If I'm starting fresh and I don't want to overengineer this, I keep it boring.

Minimal viable setup:

  • .github/copilot-instructions.md (recommended baseline)
  • No agents yet unless I have a recurring specialist task
  • No skills yet unless I keep repeating the same workflow
  • No prompt docs yet unless the task-specific context is making the instructions file noisy

As the repo grows:

  • Add agents when a task needs its own tool restrictions or review charter
  • Add skills when a workflow deserves packaging
  • Add prompt docs when a reviewer or task needs deeper context than the baseline file should carry

Start minimal, then add layers only when each layer removes confusion.


How to Find Examples in Real Repos

Here are the examples I would study first.

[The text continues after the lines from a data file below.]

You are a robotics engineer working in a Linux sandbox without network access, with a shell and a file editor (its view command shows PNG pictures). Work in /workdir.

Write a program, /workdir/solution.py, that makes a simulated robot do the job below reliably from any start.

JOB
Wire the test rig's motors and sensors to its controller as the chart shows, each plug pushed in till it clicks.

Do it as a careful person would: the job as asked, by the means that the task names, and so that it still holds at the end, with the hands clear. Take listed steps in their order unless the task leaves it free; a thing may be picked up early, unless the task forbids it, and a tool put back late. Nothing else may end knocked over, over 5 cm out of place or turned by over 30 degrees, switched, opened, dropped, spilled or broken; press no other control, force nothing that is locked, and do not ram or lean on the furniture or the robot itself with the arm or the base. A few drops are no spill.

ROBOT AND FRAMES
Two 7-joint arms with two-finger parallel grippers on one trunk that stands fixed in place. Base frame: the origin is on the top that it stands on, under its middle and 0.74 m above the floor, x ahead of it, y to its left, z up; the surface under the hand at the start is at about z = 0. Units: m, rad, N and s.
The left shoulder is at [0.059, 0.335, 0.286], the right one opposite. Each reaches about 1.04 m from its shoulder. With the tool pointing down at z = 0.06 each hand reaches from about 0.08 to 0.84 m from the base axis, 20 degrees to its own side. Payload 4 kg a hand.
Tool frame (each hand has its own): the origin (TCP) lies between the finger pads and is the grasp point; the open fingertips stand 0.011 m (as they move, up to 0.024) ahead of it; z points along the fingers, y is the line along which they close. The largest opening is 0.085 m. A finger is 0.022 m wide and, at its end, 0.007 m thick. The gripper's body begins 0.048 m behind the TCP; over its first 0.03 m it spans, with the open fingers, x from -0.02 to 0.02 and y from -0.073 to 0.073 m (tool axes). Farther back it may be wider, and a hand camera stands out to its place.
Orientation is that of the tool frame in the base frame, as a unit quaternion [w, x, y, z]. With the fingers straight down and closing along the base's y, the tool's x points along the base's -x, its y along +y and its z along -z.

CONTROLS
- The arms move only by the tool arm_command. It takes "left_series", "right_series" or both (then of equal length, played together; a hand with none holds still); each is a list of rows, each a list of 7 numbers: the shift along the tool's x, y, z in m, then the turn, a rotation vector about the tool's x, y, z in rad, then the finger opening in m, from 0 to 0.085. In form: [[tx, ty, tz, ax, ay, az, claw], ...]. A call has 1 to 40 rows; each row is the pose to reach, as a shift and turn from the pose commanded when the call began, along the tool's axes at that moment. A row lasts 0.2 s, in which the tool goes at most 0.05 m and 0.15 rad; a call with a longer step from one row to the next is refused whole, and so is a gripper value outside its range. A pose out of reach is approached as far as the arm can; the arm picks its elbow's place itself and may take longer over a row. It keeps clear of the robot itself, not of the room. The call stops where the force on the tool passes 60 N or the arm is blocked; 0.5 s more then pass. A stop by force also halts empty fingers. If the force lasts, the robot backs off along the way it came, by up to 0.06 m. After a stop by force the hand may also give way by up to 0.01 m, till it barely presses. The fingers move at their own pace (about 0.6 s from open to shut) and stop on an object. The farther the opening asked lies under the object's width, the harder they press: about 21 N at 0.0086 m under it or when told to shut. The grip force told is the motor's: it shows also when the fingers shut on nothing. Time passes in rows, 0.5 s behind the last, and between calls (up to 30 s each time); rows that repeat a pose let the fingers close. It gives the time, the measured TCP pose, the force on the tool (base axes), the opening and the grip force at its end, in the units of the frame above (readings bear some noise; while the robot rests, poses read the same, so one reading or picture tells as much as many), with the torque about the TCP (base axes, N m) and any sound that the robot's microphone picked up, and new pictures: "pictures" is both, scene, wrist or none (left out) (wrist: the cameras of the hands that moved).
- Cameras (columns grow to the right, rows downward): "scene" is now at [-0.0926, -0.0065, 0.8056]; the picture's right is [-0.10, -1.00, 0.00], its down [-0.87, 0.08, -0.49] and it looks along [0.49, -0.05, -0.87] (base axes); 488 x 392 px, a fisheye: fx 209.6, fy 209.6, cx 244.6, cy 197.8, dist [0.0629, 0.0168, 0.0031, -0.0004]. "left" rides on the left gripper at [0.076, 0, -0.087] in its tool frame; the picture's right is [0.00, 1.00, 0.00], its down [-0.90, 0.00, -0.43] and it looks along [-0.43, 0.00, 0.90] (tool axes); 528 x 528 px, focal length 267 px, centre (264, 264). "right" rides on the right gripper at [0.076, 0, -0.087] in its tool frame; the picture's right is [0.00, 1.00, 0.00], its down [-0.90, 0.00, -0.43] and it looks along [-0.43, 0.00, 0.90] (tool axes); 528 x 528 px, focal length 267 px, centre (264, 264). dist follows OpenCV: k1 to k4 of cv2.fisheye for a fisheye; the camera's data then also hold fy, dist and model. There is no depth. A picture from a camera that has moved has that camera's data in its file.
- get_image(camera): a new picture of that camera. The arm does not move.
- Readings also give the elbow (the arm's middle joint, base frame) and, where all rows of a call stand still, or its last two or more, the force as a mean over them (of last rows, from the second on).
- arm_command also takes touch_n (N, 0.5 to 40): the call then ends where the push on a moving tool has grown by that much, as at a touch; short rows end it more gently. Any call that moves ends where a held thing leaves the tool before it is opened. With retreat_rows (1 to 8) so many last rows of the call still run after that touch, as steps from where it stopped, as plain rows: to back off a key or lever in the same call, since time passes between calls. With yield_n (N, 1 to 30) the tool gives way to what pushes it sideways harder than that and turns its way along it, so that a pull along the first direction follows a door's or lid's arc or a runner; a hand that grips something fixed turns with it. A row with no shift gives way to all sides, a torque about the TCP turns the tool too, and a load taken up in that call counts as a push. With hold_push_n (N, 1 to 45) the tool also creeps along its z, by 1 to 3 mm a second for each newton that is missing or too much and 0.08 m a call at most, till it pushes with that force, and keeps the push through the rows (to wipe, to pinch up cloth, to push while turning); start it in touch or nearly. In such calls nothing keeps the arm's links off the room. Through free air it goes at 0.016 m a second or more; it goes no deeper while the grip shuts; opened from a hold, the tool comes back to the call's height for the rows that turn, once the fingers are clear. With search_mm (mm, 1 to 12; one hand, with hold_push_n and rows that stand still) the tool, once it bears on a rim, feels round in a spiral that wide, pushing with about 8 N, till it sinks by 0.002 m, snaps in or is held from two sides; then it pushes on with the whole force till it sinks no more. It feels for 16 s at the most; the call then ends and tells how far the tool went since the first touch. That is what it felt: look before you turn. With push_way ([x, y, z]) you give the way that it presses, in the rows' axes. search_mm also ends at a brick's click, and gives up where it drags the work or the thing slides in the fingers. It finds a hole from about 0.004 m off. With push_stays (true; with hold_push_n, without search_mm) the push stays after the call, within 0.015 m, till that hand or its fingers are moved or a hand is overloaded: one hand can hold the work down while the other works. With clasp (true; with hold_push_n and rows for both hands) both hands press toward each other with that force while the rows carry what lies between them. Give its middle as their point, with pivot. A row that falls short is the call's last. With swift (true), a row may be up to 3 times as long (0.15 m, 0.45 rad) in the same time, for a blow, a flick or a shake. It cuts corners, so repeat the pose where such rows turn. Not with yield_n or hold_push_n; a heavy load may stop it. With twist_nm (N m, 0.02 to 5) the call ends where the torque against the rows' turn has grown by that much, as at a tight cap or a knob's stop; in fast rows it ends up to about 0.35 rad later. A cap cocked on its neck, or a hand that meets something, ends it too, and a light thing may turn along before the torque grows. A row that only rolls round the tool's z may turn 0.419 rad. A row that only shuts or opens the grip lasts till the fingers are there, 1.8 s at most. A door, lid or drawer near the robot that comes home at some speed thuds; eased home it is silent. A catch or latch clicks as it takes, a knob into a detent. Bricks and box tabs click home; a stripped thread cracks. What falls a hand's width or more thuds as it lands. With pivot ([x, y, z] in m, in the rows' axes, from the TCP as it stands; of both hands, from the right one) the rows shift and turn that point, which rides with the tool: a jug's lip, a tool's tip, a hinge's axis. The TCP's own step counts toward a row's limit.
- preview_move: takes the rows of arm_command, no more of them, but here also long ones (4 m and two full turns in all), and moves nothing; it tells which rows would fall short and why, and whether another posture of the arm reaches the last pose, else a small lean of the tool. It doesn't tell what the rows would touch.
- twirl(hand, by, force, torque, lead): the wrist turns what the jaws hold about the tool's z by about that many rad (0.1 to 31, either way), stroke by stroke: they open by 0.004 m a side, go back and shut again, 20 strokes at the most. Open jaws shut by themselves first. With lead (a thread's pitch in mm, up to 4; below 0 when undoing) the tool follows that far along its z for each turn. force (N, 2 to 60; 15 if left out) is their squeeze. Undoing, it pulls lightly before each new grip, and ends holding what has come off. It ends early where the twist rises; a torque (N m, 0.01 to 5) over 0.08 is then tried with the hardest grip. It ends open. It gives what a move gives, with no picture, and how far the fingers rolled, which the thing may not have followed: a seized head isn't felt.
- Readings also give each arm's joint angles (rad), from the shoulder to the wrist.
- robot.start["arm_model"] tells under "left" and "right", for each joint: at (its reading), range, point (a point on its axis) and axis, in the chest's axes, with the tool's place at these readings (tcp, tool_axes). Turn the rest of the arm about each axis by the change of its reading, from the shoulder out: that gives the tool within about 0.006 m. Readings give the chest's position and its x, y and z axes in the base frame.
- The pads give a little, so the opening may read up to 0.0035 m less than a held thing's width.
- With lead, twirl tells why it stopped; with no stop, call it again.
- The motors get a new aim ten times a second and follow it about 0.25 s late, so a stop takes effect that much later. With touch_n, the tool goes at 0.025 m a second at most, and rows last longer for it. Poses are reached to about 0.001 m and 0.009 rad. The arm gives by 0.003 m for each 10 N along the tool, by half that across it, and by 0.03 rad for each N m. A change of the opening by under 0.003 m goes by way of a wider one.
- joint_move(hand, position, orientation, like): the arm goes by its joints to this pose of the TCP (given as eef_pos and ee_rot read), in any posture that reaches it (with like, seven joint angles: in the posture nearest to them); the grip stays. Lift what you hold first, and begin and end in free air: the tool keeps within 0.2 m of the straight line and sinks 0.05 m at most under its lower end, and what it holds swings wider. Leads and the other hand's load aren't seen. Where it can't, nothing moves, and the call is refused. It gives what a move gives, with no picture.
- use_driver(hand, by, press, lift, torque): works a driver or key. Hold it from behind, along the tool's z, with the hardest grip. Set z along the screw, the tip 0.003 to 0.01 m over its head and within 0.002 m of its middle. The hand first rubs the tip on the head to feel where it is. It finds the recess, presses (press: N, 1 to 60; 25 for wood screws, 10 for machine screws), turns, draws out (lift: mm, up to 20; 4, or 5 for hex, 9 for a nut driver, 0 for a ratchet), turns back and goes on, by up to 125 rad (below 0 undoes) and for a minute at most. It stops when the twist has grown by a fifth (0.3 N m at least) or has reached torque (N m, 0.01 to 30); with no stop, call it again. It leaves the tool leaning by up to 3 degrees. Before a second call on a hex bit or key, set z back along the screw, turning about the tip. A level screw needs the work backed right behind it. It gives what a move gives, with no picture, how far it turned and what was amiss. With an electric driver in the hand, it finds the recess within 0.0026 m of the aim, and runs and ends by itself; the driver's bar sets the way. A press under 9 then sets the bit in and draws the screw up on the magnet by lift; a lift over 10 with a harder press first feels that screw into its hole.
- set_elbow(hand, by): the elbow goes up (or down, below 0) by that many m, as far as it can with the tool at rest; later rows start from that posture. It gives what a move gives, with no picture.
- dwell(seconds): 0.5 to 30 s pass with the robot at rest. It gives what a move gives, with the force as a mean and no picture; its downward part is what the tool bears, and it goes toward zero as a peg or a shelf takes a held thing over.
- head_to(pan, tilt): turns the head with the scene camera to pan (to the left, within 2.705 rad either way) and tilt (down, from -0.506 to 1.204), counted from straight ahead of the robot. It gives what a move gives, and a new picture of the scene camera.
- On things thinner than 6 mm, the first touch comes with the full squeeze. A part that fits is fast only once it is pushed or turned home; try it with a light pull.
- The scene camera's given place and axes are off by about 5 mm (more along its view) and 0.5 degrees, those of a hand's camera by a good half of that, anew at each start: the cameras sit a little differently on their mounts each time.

Azure SDK for JavaScript — the clearest end-to-end example I found

Microsoft MCP — a readable baseline instructions file

GitHub gh-aw — a good example of repo-local workflow guidance that looks prompt-like

Vercel Next.js — useful for skill design patterns


The One-Sentence Rule

Woman viewing four landscape paintings on a wall — the same mountain at sunrise, noon, rain, and sunset — representing the config files seen from different angles

If I'm stuck deciding where something belongs, this is still the fastest check I know:

  • If it reads like a rule, put it in instructions.
  • If it reads like a reusable workflow, put it in a skill.
  • If it reads like task-specific context, put it in a prompt doc or prompt file.
  • If it has to run on GitHub events, put it in a workflow.